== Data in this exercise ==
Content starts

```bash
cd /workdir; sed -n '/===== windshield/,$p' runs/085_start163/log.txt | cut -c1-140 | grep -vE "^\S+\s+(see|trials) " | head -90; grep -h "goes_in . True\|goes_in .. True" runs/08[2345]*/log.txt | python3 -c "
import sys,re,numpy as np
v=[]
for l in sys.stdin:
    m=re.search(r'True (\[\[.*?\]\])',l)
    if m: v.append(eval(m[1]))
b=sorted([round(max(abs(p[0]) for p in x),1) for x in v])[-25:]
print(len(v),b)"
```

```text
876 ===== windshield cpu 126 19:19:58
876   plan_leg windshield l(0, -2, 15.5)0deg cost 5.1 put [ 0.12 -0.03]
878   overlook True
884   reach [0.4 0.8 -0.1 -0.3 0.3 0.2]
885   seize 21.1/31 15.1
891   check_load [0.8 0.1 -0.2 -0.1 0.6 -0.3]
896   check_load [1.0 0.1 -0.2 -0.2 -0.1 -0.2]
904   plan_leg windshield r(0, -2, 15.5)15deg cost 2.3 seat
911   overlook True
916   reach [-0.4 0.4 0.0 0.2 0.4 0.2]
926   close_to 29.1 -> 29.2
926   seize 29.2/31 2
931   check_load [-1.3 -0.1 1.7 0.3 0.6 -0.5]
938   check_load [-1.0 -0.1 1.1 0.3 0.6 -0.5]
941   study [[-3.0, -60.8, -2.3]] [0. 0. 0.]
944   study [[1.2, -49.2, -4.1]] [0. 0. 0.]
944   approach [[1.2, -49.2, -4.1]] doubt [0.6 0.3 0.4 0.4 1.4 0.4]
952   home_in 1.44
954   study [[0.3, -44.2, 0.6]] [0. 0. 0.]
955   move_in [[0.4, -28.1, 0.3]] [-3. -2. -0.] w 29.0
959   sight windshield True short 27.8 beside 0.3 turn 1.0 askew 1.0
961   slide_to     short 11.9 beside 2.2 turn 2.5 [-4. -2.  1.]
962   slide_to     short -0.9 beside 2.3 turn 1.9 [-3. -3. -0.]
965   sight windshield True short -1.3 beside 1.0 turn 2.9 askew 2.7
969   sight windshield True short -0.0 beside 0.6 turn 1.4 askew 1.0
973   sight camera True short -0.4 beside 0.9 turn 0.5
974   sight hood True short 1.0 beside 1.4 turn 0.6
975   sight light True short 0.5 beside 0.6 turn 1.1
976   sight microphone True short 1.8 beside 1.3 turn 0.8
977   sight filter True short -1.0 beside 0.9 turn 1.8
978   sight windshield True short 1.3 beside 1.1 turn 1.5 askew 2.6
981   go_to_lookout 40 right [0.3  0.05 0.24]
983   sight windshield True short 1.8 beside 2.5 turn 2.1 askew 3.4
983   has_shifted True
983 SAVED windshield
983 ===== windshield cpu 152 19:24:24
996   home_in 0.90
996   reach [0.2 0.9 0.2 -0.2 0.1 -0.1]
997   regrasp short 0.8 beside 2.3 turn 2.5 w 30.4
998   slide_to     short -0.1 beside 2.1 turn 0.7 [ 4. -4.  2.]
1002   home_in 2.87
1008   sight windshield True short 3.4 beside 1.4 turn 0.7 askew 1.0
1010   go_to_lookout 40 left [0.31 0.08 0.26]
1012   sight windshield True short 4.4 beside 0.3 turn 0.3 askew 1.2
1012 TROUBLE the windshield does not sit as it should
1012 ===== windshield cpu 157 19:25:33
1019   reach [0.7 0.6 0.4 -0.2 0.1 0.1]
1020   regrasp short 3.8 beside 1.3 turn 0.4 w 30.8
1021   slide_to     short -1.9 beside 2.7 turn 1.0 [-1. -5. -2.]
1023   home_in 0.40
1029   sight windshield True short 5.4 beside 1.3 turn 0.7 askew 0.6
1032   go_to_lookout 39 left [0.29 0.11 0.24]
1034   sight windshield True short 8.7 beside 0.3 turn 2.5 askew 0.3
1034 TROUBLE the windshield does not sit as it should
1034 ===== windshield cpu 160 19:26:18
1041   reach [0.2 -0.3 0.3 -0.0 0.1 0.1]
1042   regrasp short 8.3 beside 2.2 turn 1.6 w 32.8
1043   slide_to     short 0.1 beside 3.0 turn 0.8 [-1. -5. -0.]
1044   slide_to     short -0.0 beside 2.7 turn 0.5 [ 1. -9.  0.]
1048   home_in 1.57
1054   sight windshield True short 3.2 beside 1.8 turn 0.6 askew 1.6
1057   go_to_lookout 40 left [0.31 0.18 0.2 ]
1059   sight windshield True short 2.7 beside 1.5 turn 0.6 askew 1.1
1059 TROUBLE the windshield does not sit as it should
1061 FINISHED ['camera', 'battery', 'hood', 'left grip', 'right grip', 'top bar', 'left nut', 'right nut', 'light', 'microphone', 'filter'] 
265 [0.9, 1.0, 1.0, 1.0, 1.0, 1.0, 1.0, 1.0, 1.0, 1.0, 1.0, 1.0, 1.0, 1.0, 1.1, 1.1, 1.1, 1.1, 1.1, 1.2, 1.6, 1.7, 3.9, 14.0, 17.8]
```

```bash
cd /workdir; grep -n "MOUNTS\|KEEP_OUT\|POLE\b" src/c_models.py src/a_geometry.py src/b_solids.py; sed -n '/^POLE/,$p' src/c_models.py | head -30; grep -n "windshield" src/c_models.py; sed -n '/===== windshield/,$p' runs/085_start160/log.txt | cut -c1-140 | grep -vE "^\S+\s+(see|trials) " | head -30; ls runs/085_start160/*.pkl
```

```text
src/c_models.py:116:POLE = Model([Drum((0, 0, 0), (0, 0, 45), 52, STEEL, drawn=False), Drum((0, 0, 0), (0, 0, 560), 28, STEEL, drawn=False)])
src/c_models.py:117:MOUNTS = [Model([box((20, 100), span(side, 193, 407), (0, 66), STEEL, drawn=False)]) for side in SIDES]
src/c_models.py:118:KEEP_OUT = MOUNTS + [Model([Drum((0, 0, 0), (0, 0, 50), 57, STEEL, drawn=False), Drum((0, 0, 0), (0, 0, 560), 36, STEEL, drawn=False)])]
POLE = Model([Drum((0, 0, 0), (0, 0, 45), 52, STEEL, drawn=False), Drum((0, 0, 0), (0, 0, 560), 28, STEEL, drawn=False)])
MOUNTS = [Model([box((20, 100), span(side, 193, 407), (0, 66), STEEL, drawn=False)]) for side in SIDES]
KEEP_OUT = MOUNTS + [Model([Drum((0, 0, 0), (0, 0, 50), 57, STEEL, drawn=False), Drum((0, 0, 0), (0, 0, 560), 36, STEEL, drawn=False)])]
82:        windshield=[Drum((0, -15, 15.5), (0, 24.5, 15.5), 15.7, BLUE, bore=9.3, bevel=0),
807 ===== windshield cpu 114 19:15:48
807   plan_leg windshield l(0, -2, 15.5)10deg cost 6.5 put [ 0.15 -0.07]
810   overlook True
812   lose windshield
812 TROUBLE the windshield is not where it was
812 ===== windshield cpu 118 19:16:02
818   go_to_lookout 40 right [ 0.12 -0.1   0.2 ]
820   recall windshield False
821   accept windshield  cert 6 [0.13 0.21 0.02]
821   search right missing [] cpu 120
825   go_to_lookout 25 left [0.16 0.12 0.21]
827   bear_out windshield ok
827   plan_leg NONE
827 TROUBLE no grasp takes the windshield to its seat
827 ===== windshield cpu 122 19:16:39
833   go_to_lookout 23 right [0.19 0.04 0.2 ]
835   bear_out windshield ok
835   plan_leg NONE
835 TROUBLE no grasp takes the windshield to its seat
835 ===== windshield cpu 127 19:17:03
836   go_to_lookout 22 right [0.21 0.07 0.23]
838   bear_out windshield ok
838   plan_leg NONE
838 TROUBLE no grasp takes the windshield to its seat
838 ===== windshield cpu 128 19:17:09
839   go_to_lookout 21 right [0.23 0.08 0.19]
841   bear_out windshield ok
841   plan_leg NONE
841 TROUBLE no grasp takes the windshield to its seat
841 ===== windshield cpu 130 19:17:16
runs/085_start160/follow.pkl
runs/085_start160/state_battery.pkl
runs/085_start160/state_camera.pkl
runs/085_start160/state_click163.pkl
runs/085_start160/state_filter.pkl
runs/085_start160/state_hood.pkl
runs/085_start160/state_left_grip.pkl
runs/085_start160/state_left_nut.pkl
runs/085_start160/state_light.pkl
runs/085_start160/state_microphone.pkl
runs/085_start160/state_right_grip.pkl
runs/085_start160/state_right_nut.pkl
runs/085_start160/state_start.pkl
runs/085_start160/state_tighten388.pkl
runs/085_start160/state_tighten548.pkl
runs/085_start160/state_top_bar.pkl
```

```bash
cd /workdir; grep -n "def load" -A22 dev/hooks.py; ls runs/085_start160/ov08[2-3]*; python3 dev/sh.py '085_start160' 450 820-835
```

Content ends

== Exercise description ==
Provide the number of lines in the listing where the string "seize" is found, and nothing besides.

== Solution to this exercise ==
2